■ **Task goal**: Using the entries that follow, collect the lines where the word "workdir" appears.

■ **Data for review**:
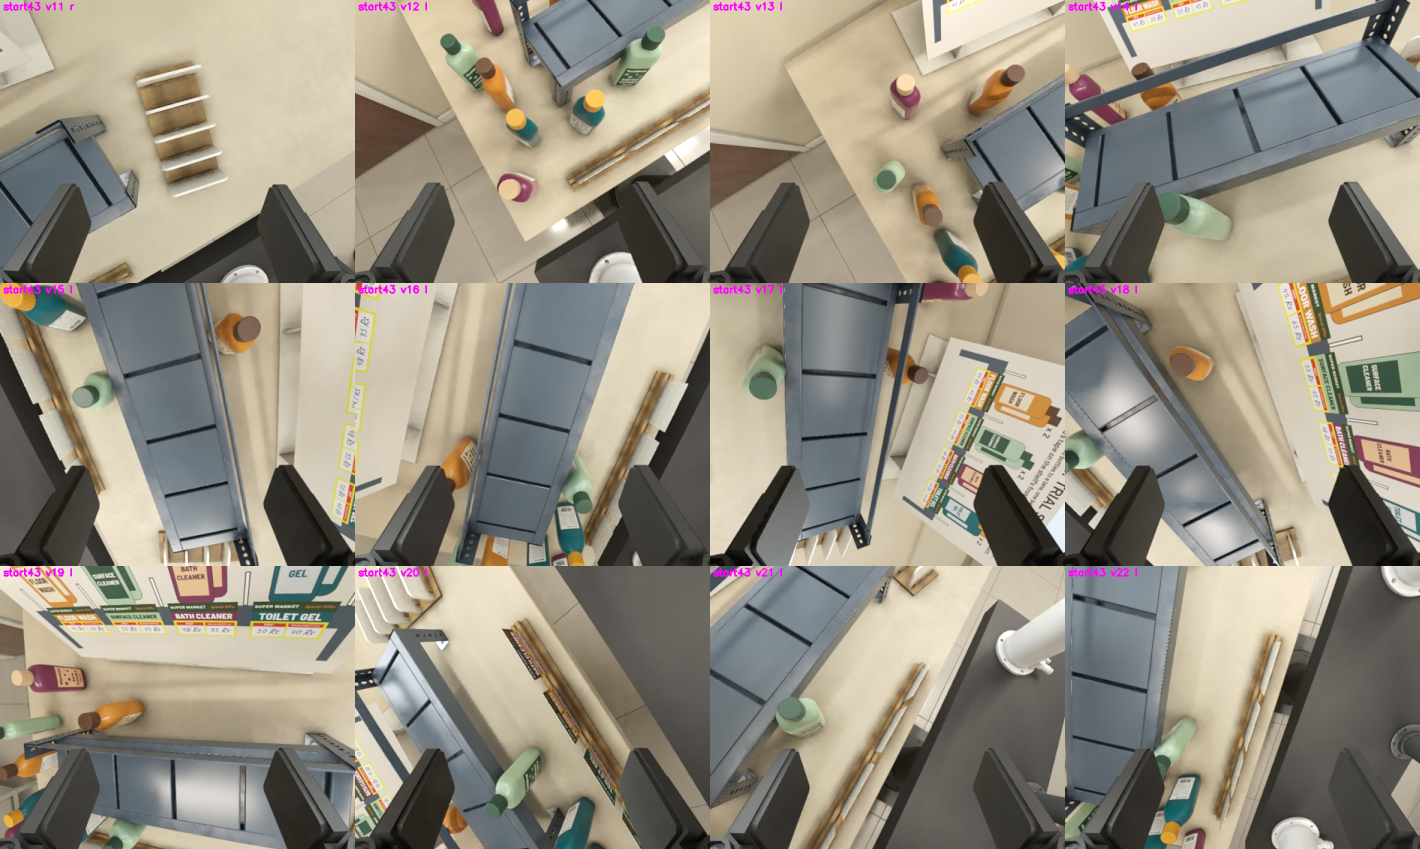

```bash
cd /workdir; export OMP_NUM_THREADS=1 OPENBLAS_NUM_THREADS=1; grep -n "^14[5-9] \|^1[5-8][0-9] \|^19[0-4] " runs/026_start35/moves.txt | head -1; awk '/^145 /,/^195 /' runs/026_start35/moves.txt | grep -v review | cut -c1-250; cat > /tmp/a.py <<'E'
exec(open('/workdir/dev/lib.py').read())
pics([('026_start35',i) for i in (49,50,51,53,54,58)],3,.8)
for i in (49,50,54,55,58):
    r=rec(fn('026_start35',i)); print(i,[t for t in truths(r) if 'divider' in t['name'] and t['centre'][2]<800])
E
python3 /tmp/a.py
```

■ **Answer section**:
cd /workdir; export OMP_NUM_THREADS=1 OPENBLAS_NUM_THREADS=1; grep -n "^14[5-9] \|^1[5-8][0-9] \|^19[0-4] " runs/026_start35/moves.txt | head -1; awk '/^145 /,/^195 /' runs/026_start35/moves.txt | grep -v review | cut -c1-250; cat > /tmp/a.py <<'E'
exec(open('/workdir/dev/lib.py').read())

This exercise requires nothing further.